Andor Feels Nothing Like Any Previous Star Wars Project – And That's A Good Thing

For as unimaginably large universe as "Star Wars" is — full of potential to host stories with all sorts of different tones, protagonists, and even mediums (as proven by the property's shift away from the big screen and towards Disney+ streaming) — the franchise can't help but bring things back to the famous Skywalker family again and again. In one sense, it feels natural that the characters who started it all in George Lucas' original trilogy would cast a long shadow extending to countless other adventures. On the other hand, isn't there something terribly restrictive about viewing the entire franchise through a Skywalker filter?

When "Rogue One: A Star Wars Story" came to theaters back in 2016, everything from its gritty aesthetic to its war movie ambitions to its "disposable" group of scrappy main characters signaled a major shift in approach. The execution of director Gareth Edwards' distinctive vision ended up taking a slightly different direction during reshoots, turning the final result into something much more familiar and palatable to a broader audience. But little did anyone involved realize at the time how the foundation it built would eventually lead to a show like "Andor."

Riding a wave of anticipation, the Diego Luna-starring series has arrived to pay off on such promise with its downright bold three-episode premiere. Finally, here's a project that instantly feels unique and separate from the pervasive influence of the franchise's royal family. Although there have been previously successful attempts to achieve similar results, "Andor" feels like the beginning of a very different sort of "Star Wars" story — one that stands out on the strength of its own storytelling, rather than existing to merely blend in.

General spoilers for "Andor" follow!

Keeping it simple

Of all the ways to revolutionize an arguably stagnant franchise, the refreshing feeling of "Andor" mostly comes down to the simplest possible answer — it treats its main plot as an actual story worth telling.

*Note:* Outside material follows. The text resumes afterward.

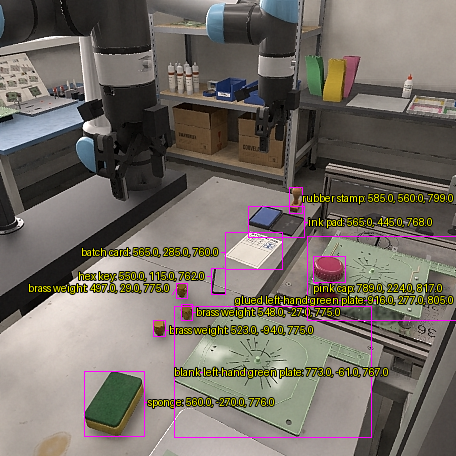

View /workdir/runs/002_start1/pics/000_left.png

Who knew!

The franchise's tendency to create new installments almost solely for the purpose of being fed through the IP meatgrinder has become prevalent enough to inspire its own mocking meme, but thankfully that's where "Andor" comes in. Few would've ever expected that a prequel series to a prequel/spin-off movie of its own would act as a stark rebuttal to this tiresome trend, but that's simply the by-product of narratives that are prioritized as character-first, not cameo-first. Not surprisingly, creator Tony Gilroy (the "Bourne" trilogy, "Michael Clayton") infuses a more grown-up and narratively satisfying mentality right from the start.

When we catch up with Diego Luna's Cassian Andor in the beginning moments of "Andor," it's apparent that he has a long, long path ahead of him to become the (slightly) more heroic character we meet in "Rogue One." His shocking act of brutality that ends with one attacker dead and the other mercilessly executed sets the tone for the rest of the premiere, taking viewers through a street-level journey that remains entirely focused on Cassian's specific arc. No cross-branding exercises or characters practically designed to go viral distract from the show's mission statement.

The fact that some have spun this as a failure of the series, as incredible as that is to believe, speaks to how desperately a show like "Andor" — simple, straightforward ambitions and all — has been needed.

What's the rush?

Early reactions to "Andor" painted a picture of an ambitious, mature, but ultimately slow first few episodes that helps explain why Disney decided to drop three at once. But for those looking for a change of pace, those first two slow-burn episodes finally give viewers an opportunity to soak in this world from a fresh perspective that we've hardly been able to enjoy before.

"The Mandalorian," as popular as it obviously is, has frenetically jumped from planet to planet in Din Djarin's seemingly never-ending quest to hunt for bounties, take care of his adopted son, and achieve a sense of redemption. "Boba Fett" mostly took place on the desert world of Tatooine, granted, but did we ever truly get any new insights on this planet in the show's obsessive attempts to fit in as many cameos and references as possible? "Obi-Wan Kenobi" perhaps best exemplified the ability to fit a new story within the boundaries of a well-known one, but the final result couldn't help but feel somewhat ... perfunctory.

"Andor" avoids all of these obstacles by allowing Cassian to focus on the mundane and everyday troubles that too few other projects in the franchise have the time and space for. Thus far, his childhood flashbacks have focused on a single tribe of indigenous kids encountering a single starship. The grown-up character's biggest concern revolves around finding a way off his new backwater home planet through smuggling and underhanded deals. And most amusingly of all, the biggest antagonist of the entire series isn't even some Jedi-hunting Inquisitor or Sith lord — essentially, the villains stand in as embodiments of bureaucracy.

"Andor" may very well reveal bigger threats and more expansive storylines to come, but right now the show thrives on its slow, methodical, and impressively restrained approach to telling an essential story in a galaxy far, far away.

New episodes of "Andor" air on Disney+ every Wednesday.